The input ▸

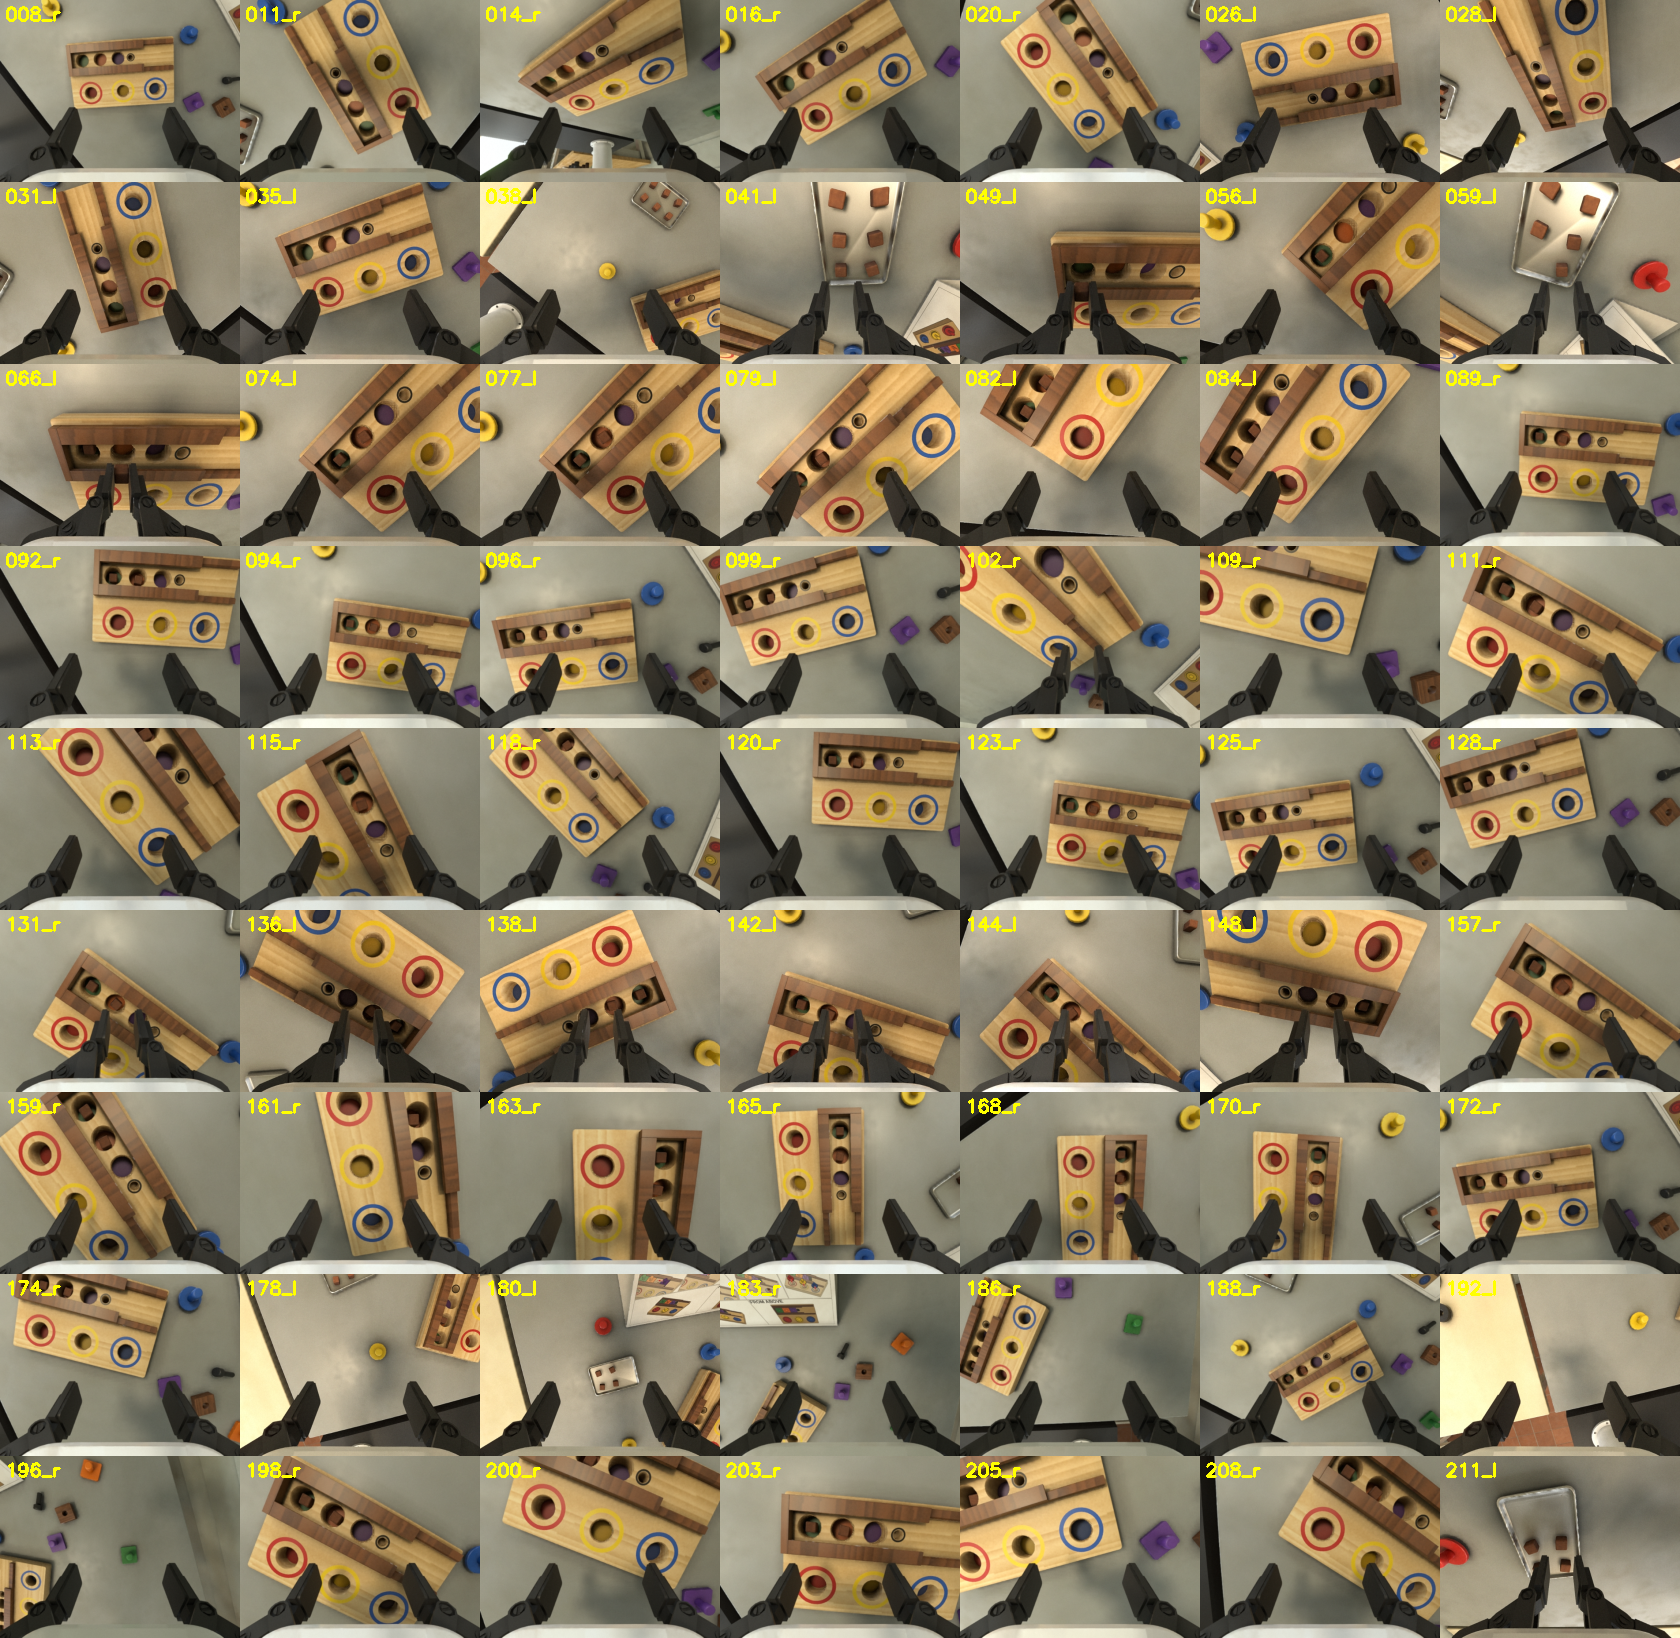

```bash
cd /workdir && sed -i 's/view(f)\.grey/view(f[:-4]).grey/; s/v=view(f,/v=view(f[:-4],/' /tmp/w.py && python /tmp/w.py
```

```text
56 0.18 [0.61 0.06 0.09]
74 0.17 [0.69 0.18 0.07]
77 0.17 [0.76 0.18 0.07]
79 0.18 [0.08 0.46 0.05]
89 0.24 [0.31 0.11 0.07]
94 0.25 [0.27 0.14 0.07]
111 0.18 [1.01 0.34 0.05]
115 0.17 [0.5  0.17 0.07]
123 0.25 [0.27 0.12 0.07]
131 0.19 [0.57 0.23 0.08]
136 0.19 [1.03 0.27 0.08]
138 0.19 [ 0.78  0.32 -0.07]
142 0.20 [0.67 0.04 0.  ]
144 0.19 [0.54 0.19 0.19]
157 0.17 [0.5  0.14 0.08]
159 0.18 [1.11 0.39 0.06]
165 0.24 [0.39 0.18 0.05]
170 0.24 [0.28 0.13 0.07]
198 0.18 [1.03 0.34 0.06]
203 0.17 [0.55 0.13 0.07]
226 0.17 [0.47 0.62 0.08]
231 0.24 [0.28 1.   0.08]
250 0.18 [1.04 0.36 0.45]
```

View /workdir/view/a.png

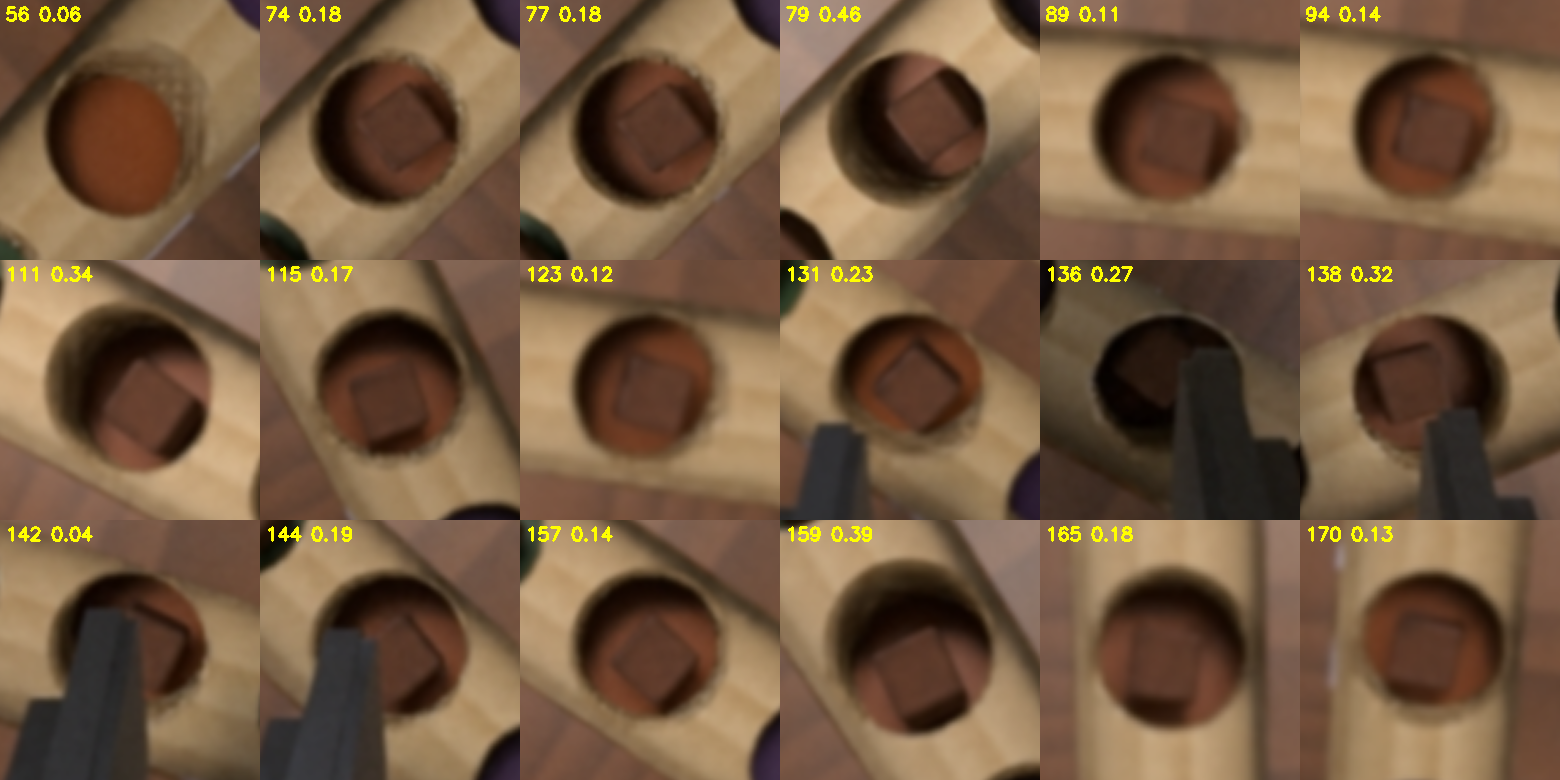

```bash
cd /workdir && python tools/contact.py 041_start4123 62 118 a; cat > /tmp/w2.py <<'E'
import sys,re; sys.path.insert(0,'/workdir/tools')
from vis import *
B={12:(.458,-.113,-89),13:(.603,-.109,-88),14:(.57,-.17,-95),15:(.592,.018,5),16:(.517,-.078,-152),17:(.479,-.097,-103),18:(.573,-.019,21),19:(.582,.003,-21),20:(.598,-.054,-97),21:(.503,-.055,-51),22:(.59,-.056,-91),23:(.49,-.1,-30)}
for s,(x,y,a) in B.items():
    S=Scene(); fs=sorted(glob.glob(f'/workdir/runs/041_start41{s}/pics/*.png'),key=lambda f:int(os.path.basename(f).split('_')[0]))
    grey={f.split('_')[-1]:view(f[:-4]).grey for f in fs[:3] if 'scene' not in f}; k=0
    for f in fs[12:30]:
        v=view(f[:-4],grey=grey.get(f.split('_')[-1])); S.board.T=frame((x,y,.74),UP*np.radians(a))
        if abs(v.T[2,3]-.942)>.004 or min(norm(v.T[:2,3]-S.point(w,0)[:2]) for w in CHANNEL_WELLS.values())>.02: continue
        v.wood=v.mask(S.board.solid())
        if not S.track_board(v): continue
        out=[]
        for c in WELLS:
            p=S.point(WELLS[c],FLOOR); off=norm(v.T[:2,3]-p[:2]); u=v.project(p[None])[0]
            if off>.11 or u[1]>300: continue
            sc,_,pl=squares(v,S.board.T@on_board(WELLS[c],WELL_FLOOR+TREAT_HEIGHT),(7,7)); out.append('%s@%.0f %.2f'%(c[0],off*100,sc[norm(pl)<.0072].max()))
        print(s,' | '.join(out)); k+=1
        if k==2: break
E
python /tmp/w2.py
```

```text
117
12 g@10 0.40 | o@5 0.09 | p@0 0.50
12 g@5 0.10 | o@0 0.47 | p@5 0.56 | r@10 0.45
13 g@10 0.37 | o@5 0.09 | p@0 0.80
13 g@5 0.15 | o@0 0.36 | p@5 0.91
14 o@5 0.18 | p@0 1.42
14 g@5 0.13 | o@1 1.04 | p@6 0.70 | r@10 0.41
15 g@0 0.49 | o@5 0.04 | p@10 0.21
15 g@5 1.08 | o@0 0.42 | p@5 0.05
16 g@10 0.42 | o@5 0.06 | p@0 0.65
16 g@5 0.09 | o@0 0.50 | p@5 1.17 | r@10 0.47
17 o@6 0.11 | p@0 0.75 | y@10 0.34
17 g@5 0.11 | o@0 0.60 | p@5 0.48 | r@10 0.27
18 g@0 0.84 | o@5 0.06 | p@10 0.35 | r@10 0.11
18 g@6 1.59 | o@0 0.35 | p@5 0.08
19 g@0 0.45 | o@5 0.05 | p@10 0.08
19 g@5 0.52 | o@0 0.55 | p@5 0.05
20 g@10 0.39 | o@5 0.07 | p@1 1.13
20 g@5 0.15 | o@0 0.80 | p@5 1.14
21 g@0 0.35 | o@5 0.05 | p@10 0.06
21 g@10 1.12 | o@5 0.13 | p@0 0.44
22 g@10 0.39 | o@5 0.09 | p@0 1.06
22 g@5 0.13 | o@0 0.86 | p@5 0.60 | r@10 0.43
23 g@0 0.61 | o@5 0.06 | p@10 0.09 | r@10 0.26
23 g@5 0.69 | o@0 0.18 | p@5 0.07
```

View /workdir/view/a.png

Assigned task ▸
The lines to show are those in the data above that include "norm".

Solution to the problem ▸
        if abs(v.T[2,3]-.942)>.004 or min(norm(v.T[:2,3]-S.point(w,0)[:2]) for w in CHANNEL_WELLS.values())>.02: continue
            p=S.point(WELLS[c],FLOOR); off=norm(v.T[:2,3]-p[:2]); u=v.project(p[None])[0]
            sc,_,pl=squares(v,S.board.T@on_board(WELLS[c],WELL_FLOOR+TREAT_HEIGHT),(7,7)); out.append('%s@%.0f %.2f'%(c[0],off*100,sc[norm(pl)<.0072].max()))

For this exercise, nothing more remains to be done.